CSEDU Day 1, Session 1, “Information Technologies Supporting Learning”, Paper 1. (#csedu14 #AdelED)
Posted: April 1, 2014 | Author: nickfalkner | Filed under: Education | Tags: computer supported education, csedu14, education, higher education, learning, learning environment, moocs, social environments | Leave a commentThe first talk “Overcoming Cultural Distance in Social OER Environments”, presented by Henri Pirkkalainen, who liked the panel apparently but is a big fan of open stuff. He started with a “Finland in 30 Seconds” slide but it had cars and ice hockey rather than Sauna, with a tilt of the hat to PISA educational rankings, metal music, Marimekko. Oh, and Sauna. More seriously, the social environment of FInland comes with an expectation of how social resources will be used. While most people think of Finland as snow, this year it’s very rainy due to … well, you know. Today’s topic is Open Educational Resources and the complications and opportunities of open and on-line environments. Henri is going to look at the barriers that teacher face in adopting these resources. We don’t just share resources, we share practices and these are as important as plain assets. (We see this problem in technological development of classroom, where we confuse putting assets into a room with actually delivering a technology.) There are a large number of open resources, including those with social and collaborative aspects. The work presented today is based on social OER environments such as the Open Discovery Space (ODS). Consider the basic user and usage experience, which is often very teacher-centric and may allow some student customisation. What can teachers do with this? Explore new ideas and practices, look at and share resources, including lessons plans, but there are many different contexts for this. The example given for context was the difference between the Finnish and German instructions for “How to Sauna”. (I note that the Finnish instructions are very authentic: take branch and beer, sauna.) The point is that didacticism varies by culture and examples may not be relevant when transferred from one culture to another, including manipulations of the pedagogy involved that can lead, unexpectedly, to success or failure.

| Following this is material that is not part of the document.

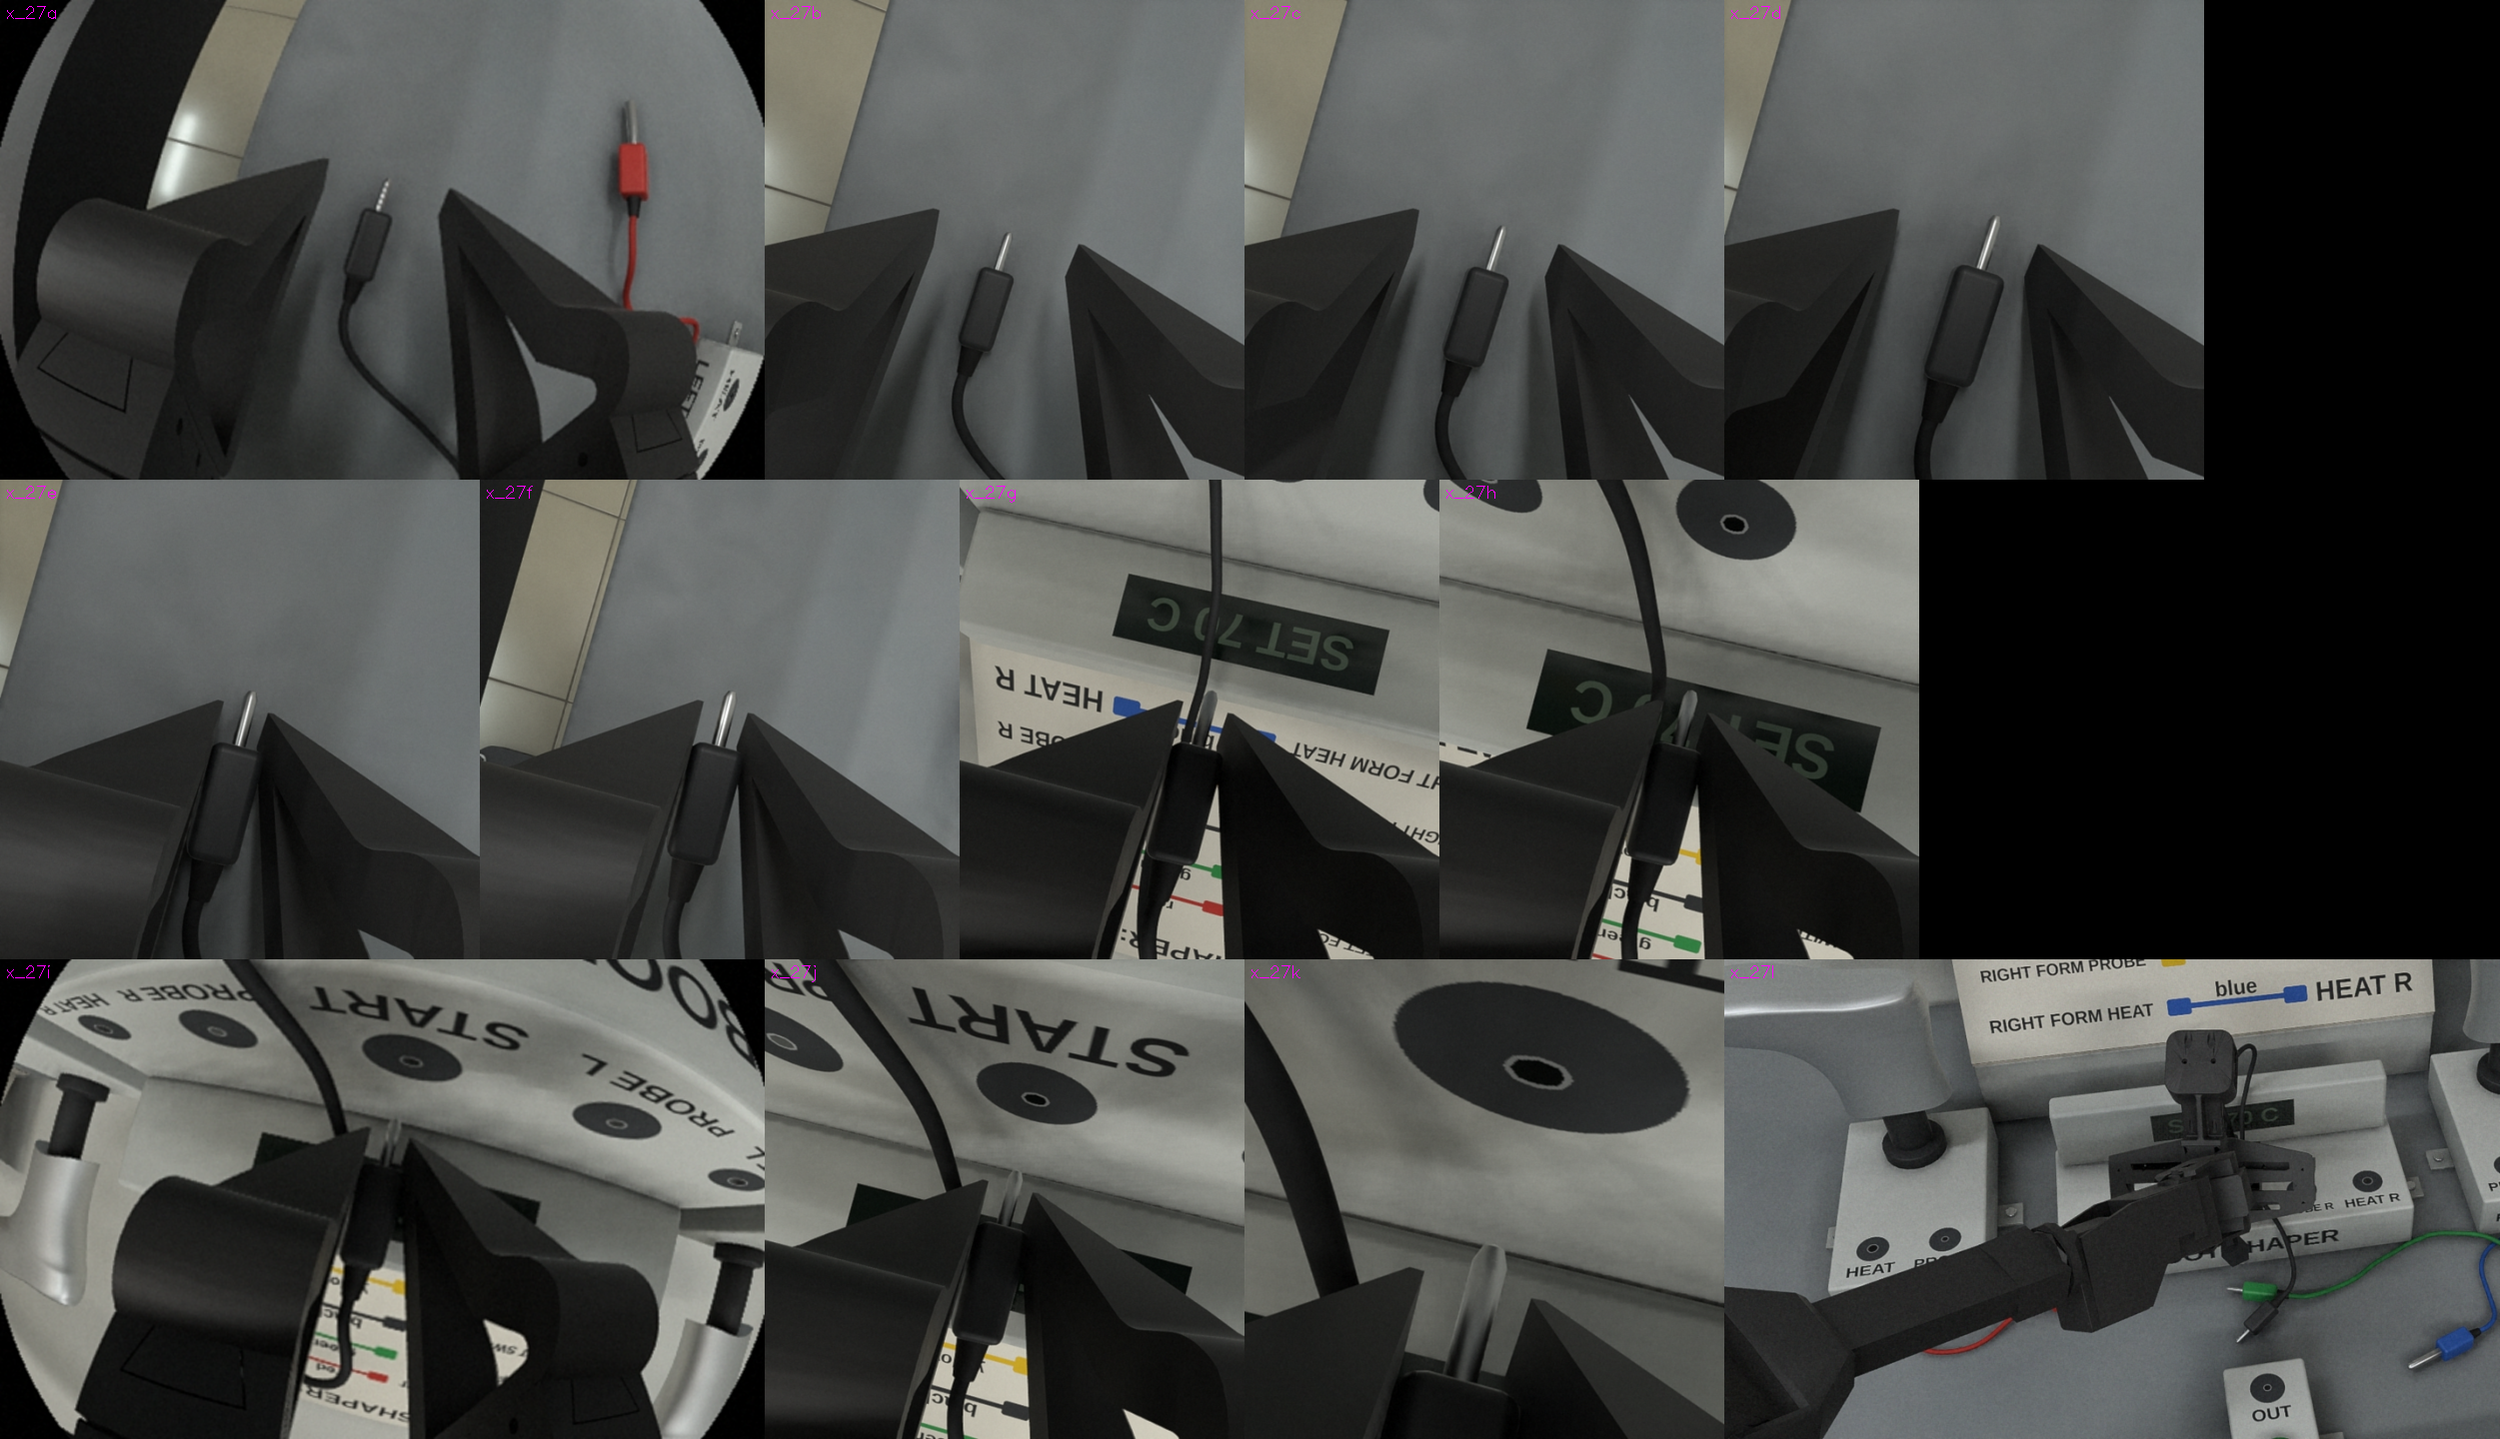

For the objectives and methodology, the investigation take place over 92 workshops and 19 countries, with 2300 participants. The team used a questionnaire with open questions on overcoming challenges in organisational, quality, social and culturally-related OER-barriers. What enablers and interventions could be used to deal with these barriers? In the end, there were 1175 individuals (49% response rate) and this was analysed using factor analysis to construct a summated scale for the cultural distance barrier (for followup work in three years), with a generalised linear model to predict the cultural distance barrier.
The results? Some barriers group together, combining problems with culturally distant believes, lack of trust towards other authors, lack of information on context for digital resources and a desire to contribute primarily to discussions in your native language.
Using this knowledge that cultural differences exist, can we perceive the cultural distance in Social OER environments? Use material created by contextual others, collaborating in foreign languages and dealing with foreign methods and issues. What did the GLM predict? The age and nationality of the participant can predict this barrier – the cultural distance barrier does NOT depend upon the role of the teacher or the learner. (Unsurprisingly, younger people perceive less of a barrier.) So teachers are no more likely to perceive a cultural barrier than the student is. Even where the barriers exist, they aren’t incredibly significant but Buglaria, Croatia and Latvia have more of a problem than most – no idea why. Something that triggered my Spidey sense was that Finland was one of the lowest which (always) makes me wonder about the bias in the questionnaire. (The other low pegger was the Netherlands.)
How can we address this? Let’s use technology to support multi-linguality properly – including the metadata! Let’s make function support sharing and collaborating with the people that you actually want to meet. Localise your interface! Make your metadata rich, versatile and full! Have some good quality mechanisms in place.
There are issues that technology can’t solve – broadening resources to fit context which requires knowledge of the community among other things. There are two more years of these workshops where they can work on finding the reasons behind all of this.